Appellant was arrested and charged with murder. The first district justice bound him over for trial on a voluntary manslaughter charge. After being rearrested, he was bound over on a murder charge by a second district justice. 1 He went to trial on both charges and a verdict of guilty of involuntary manslaughter was returned by the jury.

I.

Appellant’s primary allegation of error is one of first impression before this court. The contention is that the *316 lower court erred when it ordered the defense to disclose certain information to the Commonwealth through pre-trial discovery. As a result, we are called upon to interpret Pennsylvania Rule of Criminal Procedure 305. More specifically, we must examine Rule 305 C to determine the scope of appellant’s duty to disclose. 2 In so doing, we must keep *317 in mind that questions involving pre-trial discovery in criminal cases lie generally within the discretion of the trial judge and his actions will not be reversed unless such discretion was abused. Commonwealth v. Gockley, 411 Pa. 437, 192 A.2d 693 (1963).
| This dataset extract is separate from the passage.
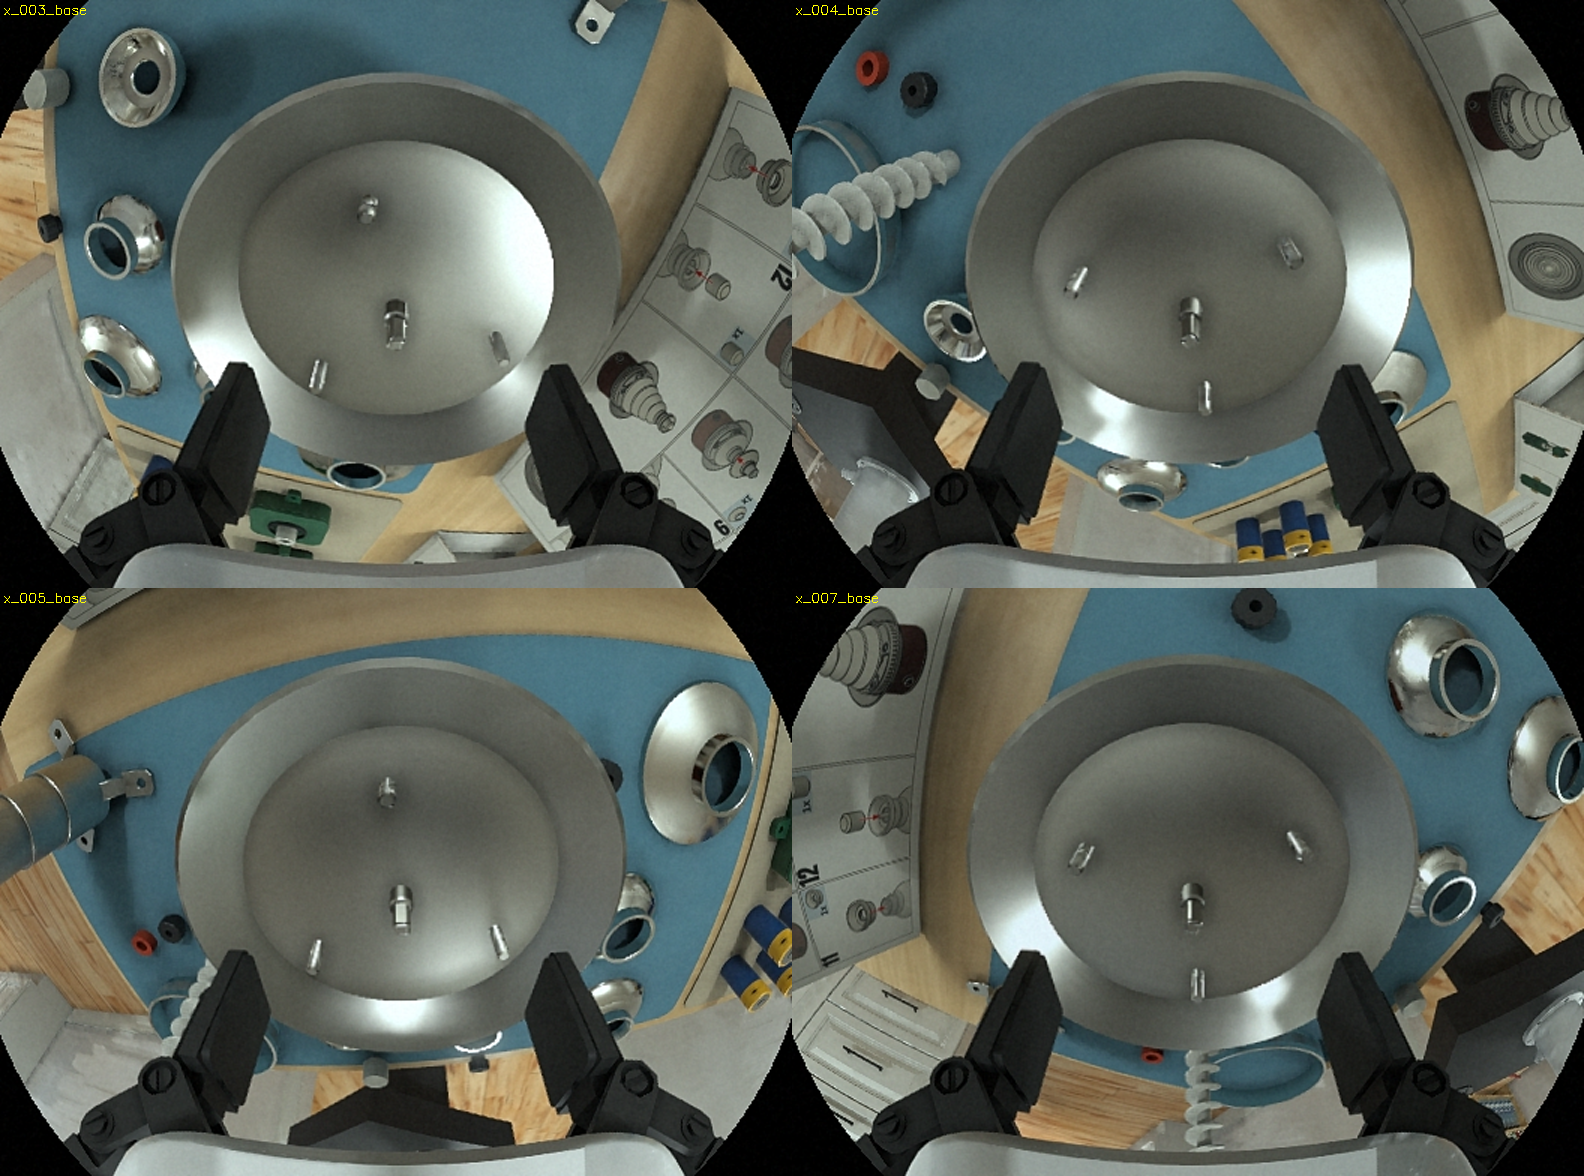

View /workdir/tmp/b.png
Litigation concerning pre-trial discovery is quite common. The United States Supreme Court case of Brady v. Maryland 3 was the beginning of defense rights to state information. Brady mandated that certain evidence in the hands of a prosecutor be turned over to the defense. Since then, courts have consistently struggled to comply. 4

A more recent case discussing pre-trial discovery guidelines is Wardius v. State of Oregon. 5 The Supreme Court noted that a liberal practice of pre-trial discovery would best serve the ends of justice. Both parties are deserving of the maximum amount of discovery with which to prepare their cases; discovery is a two way street. In a concurring opinion, however, Justice Douglas cautioned about the rights guaranteed the accused in the Bill of Rights. The courts are not allowed to change the balance which is tipped in favor of the people as a redress to the advantage that inheres in a government prosecution. 6

*318 Clearly, the purpose of the discovery rules is to insure a fair trial for both parties involved. It cannot be ignored, however, that the accused does not have equal access to the same information as does the Commonwealth. The prosecution is provided with an abundance of information gleaned from various governmental agencies. Most of the sources of this information are closed to the accused. In response to the court’s realization of this, Pennsylvania greatly liberalized the discovery rules for criminal cases. 7 These new rulings were intended to rectify the insufficiencies of the then existing rules. 8 The rule took away some of the discretionary powers of a trial judge by making the discovery of specific information mandatory but retained the liberal purpose of the rule by allowing the discretionary discovery of other items. In the myriad of cases discussing discovery issues, few, if any, analyze the problems from the point of Commonwealth discovery.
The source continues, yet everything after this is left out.